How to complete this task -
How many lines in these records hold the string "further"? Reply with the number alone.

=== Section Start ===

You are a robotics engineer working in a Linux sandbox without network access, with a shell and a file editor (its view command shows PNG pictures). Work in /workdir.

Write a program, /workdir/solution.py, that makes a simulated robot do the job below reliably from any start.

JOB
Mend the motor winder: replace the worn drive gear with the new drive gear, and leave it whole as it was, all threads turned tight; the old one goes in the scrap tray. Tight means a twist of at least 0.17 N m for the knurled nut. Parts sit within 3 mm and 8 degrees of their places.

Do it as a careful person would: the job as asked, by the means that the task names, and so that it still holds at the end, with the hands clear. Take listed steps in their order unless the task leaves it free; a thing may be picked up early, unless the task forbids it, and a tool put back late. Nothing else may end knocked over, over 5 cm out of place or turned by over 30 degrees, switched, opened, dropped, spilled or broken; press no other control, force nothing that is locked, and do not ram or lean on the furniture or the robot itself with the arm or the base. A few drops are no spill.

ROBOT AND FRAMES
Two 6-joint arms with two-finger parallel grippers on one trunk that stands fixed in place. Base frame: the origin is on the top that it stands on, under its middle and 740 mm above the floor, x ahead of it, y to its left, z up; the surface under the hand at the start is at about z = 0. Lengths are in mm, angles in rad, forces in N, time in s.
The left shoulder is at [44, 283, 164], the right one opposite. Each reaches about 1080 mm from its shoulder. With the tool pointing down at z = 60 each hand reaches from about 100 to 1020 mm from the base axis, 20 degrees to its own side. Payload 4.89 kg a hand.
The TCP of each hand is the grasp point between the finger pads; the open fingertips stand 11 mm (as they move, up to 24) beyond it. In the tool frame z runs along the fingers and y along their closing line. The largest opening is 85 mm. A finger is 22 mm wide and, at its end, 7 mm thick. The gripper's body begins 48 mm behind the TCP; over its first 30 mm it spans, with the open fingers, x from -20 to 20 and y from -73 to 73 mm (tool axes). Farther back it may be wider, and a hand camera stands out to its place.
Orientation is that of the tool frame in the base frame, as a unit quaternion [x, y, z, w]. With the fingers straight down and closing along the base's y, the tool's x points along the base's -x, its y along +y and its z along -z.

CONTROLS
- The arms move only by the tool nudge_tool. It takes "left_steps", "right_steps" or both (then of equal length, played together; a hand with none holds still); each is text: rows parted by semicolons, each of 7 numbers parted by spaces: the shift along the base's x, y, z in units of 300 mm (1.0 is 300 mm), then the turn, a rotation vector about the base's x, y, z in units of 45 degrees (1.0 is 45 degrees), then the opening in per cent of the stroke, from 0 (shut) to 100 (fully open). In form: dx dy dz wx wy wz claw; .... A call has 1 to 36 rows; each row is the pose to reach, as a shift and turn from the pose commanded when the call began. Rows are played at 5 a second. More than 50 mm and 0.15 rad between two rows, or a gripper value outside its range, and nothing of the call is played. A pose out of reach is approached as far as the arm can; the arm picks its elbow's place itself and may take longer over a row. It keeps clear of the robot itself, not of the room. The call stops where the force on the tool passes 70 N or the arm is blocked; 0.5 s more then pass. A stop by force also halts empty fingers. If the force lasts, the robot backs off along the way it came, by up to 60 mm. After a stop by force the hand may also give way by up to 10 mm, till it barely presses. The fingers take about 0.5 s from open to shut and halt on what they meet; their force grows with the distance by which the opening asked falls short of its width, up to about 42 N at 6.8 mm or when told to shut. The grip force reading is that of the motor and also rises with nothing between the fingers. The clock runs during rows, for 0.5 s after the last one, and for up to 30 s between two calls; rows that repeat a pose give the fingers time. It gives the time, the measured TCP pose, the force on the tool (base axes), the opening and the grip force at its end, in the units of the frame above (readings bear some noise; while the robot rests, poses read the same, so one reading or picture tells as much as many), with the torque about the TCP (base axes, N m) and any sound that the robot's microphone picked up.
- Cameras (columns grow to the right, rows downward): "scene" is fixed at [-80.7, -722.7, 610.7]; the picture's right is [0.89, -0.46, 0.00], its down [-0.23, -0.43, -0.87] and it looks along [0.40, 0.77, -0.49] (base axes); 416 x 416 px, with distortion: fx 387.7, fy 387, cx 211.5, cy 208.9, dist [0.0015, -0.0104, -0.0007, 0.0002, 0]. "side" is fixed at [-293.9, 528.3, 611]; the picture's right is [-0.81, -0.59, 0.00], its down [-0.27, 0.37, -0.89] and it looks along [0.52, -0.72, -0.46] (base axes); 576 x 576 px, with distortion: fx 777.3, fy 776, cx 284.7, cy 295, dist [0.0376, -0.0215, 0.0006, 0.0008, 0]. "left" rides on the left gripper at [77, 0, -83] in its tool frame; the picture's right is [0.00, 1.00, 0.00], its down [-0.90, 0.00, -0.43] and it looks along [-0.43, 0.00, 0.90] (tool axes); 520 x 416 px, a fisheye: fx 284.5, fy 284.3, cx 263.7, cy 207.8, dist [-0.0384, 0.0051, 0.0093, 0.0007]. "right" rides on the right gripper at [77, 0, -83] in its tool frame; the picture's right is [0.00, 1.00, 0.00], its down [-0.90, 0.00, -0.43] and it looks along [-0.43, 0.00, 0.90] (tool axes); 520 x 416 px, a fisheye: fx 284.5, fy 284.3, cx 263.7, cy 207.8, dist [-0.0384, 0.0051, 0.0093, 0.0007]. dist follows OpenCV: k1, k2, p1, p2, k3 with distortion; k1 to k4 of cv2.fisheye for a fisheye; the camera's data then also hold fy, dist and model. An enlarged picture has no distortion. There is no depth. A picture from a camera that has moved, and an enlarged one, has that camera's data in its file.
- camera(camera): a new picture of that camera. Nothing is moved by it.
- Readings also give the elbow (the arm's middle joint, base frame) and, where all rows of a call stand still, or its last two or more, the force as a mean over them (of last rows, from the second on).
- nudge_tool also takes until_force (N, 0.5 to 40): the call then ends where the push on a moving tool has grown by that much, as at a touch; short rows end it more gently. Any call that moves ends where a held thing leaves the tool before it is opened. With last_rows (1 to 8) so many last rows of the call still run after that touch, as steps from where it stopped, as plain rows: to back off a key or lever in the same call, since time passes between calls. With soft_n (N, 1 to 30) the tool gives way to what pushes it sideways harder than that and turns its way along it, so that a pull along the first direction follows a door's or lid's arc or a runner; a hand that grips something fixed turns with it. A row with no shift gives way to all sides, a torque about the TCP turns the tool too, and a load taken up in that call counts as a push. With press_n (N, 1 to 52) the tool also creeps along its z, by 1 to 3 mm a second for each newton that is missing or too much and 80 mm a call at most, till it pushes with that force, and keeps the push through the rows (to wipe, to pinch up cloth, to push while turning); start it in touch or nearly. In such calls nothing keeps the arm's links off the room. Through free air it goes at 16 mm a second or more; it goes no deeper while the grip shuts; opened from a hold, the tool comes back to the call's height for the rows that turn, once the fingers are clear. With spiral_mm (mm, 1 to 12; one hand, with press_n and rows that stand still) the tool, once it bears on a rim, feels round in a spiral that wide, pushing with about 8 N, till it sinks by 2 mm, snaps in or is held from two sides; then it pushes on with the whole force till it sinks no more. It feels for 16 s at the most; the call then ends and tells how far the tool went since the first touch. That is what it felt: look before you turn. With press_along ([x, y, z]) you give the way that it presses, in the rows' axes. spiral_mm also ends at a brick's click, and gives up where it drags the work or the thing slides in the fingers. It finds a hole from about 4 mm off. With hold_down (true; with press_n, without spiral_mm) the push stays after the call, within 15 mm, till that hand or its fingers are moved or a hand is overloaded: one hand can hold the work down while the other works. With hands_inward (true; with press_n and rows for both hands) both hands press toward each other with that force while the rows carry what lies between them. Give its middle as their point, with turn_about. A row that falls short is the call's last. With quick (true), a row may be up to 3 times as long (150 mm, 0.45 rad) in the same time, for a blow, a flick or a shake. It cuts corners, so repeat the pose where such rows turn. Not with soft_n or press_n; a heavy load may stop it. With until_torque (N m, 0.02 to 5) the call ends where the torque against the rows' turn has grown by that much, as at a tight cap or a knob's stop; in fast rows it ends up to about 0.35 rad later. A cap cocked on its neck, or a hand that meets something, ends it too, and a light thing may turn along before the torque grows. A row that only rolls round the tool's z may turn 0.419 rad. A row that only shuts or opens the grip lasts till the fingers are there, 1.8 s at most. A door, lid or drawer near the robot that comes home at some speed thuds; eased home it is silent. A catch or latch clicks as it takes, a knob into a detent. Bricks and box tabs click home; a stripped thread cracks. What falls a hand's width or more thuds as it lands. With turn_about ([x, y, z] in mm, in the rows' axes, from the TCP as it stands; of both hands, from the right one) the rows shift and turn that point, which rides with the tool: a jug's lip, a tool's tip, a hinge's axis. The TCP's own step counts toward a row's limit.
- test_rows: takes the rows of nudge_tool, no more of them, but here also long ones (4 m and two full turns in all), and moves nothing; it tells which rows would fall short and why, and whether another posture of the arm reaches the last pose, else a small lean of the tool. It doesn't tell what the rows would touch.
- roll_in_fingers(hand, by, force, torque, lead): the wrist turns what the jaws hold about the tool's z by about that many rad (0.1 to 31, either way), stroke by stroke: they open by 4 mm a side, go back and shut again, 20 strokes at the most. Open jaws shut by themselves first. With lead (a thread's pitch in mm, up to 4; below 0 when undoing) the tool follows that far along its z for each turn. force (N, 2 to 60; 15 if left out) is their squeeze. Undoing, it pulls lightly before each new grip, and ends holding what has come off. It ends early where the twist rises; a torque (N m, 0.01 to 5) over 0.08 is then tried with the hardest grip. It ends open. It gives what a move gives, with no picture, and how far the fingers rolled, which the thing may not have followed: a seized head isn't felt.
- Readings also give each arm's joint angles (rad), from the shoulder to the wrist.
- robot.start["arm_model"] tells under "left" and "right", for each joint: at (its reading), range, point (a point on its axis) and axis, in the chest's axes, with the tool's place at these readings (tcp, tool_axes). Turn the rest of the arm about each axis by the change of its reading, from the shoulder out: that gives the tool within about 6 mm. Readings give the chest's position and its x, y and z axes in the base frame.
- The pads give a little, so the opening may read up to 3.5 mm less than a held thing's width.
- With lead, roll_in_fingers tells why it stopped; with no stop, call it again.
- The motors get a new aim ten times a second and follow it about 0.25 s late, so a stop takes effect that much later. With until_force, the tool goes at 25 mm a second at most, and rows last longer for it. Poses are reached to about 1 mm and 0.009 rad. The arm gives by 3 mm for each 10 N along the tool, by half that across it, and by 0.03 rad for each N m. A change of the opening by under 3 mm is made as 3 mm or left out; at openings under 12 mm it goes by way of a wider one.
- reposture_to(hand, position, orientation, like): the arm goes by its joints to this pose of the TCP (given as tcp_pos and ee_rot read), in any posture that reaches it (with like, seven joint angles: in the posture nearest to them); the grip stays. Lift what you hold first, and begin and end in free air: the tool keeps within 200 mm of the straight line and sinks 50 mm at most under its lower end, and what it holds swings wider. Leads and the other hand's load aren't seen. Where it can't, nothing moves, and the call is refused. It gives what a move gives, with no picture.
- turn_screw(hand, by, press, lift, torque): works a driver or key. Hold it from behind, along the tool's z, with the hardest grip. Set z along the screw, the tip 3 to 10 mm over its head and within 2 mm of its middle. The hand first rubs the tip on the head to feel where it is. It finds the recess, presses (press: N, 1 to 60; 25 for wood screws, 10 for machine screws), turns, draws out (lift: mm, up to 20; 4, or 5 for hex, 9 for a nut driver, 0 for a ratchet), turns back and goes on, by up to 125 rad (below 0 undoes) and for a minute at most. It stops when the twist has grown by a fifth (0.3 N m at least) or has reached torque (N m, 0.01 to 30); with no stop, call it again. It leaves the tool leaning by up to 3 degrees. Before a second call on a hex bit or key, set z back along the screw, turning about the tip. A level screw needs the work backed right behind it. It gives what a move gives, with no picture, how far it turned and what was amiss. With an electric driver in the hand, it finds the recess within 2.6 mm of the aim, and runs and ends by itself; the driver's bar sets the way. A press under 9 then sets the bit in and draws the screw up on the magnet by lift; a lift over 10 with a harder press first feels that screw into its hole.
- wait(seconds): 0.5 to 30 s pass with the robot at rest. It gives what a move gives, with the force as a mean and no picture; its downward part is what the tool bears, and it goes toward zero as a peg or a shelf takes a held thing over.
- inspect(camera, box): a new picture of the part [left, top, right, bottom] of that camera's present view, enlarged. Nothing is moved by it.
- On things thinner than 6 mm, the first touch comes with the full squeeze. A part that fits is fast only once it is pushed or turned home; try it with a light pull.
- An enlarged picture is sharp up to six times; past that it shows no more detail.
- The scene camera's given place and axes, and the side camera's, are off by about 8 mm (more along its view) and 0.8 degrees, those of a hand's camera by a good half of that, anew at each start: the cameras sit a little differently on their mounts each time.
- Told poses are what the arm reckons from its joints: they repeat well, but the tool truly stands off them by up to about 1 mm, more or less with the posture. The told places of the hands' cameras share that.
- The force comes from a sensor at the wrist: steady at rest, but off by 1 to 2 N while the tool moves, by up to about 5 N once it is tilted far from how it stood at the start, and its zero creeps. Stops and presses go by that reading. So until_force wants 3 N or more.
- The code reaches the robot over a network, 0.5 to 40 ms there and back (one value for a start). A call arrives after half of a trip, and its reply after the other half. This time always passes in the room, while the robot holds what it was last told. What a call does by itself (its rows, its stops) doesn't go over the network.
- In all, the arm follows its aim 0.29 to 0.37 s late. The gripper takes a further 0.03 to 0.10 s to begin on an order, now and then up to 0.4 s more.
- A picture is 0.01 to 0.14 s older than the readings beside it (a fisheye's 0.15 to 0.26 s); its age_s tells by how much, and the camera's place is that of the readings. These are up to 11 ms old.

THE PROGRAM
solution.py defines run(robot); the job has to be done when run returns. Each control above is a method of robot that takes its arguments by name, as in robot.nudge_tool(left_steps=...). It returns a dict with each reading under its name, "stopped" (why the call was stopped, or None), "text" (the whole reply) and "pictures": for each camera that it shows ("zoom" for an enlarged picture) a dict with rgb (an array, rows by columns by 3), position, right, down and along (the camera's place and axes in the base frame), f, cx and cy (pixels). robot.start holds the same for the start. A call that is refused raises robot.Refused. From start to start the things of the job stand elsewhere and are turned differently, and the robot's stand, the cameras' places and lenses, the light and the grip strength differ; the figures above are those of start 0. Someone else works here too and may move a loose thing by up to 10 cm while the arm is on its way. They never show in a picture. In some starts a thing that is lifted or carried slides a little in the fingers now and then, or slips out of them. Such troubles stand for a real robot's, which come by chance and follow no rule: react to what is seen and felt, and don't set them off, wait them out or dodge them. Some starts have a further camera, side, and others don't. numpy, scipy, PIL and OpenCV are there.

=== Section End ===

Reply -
2